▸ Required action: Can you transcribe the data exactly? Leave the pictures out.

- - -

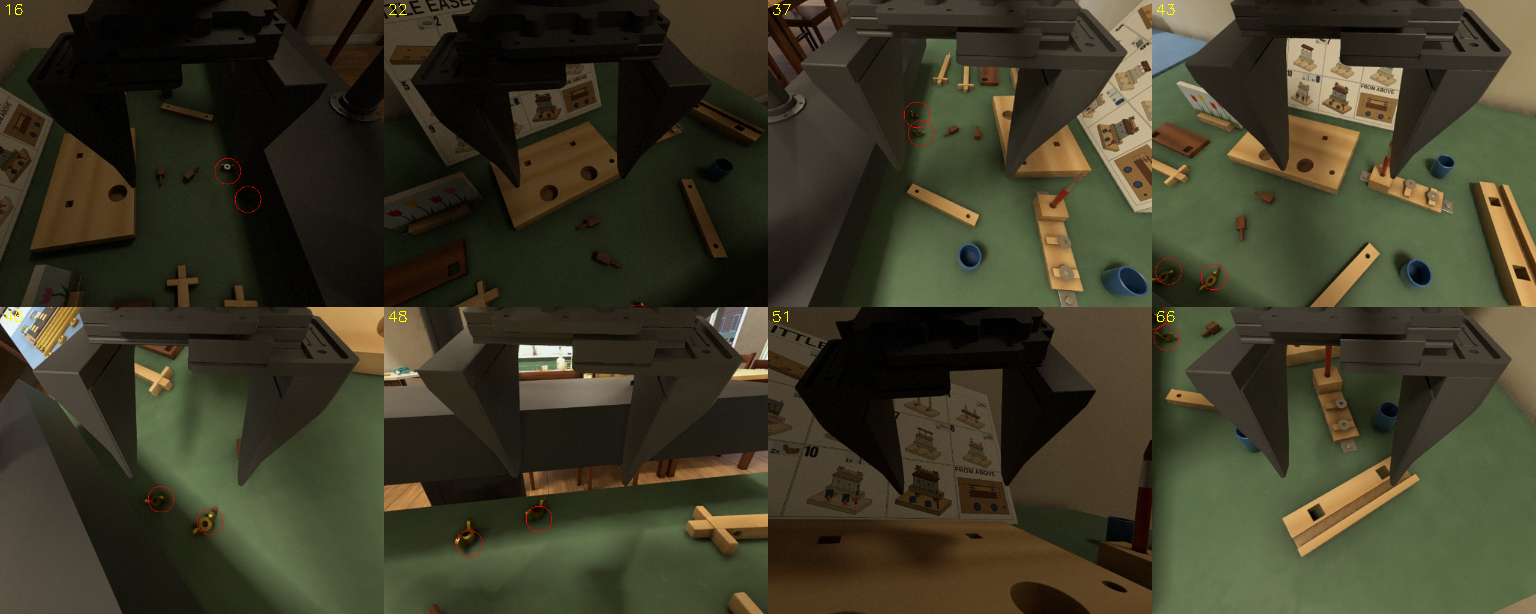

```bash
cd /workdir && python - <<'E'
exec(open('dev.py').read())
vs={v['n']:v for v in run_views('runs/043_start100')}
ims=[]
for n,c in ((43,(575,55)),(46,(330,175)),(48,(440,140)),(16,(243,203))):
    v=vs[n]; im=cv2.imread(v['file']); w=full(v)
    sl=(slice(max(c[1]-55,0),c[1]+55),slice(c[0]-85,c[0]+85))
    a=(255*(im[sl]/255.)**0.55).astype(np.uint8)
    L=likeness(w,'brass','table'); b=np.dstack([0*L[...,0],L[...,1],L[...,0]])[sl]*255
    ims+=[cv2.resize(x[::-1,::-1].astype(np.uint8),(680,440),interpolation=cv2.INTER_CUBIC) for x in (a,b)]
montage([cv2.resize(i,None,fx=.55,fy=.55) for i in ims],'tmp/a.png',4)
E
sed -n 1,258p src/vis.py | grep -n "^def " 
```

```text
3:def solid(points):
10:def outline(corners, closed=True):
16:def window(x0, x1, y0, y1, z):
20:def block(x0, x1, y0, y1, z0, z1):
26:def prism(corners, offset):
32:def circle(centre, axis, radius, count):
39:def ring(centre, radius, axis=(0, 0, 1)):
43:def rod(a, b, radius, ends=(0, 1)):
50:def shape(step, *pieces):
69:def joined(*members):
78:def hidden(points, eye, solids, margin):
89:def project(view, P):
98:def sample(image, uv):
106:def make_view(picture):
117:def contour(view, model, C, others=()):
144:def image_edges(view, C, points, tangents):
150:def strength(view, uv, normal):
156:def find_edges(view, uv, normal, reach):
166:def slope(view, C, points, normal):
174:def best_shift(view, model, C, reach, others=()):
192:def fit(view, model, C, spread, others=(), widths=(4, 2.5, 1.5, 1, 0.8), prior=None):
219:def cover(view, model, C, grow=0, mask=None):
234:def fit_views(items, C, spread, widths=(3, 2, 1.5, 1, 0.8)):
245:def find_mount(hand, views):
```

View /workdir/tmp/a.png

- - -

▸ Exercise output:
```bash
cd /workdir && python - <<'E'
exec(open('dev.py').read())
vs={v['n']:v for v in run_views('runs/043_start100')}
ims=[]
for n,c in ((43,(575,55)),(46,(330,175)),(48,(440,140)),(16,(243,203))):
    v=vs[n]; im=cv2.imread(v['file']); w=full(v)
    sl=(slice(max(c[1]-55,0),c[1]+55),slice(c[0]-85,c[0]+85))
    a=(255*(im[sl]/255.)**0.55).astype(np.uint8)
    L=likeness(w,'brass','table'); b=np.dstack([0*L[...,0],L[...,1],L[...,0]])[sl]*255
    ims+=[cv2.resize(x[::-1,::-1].astype(np.uint8),(680,440),interpolation=cv2.INTER_CUBIC) for x in (a,b)]
montage([cv2.resize(i,None,fx=.55,fy=.55) for i in ims],'tmp/a.png',4)
E
sed -n 1,258p src/vis.py | grep -n "^def " 
```

```text
3:def solid(points):
10:def outline(corners, closed=True):
16:def window(x0, x1, y0, y1, z):
20:def block(x0, x1, y0, y1, z0, z1):
26:def prism(corners, offset):
32:def circle(centre, axis, radius, count):
39:def ring(centre, radius, axis=(0, 0, 1)):
43:def rod(a, b, radius, ends=(0, 1)):
50:def shape(step, *pieces):
69:def joined(*members):
78:def hidden(points, eye, solids, margin):
89:def project(view, P):
98:def sample(image, uv):
106:def make_view(picture):
117:def contour(view, model, C, others=()):
144:def image_edges(view, C, points, tangents):
150:def strength(view, uv, normal):
156:def find_edges(view, uv, normal, reach):
166:def slope(view, C, points, normal):
174:def best_shift(view, model, C, reach, others=()):
192:def fit(view, model, C, spread, others=(), widths=(4, 2.5, 1.5, 1, 0.8), prior=None):
219:def cover(view, model, C, grow=0, mask=None):
234:def fit_views(items, C, spread, widths=(3, 2, 1.5, 1, 0.8)):
245:def find_mount(hand, views):
```

View /workdir/tmp/a.png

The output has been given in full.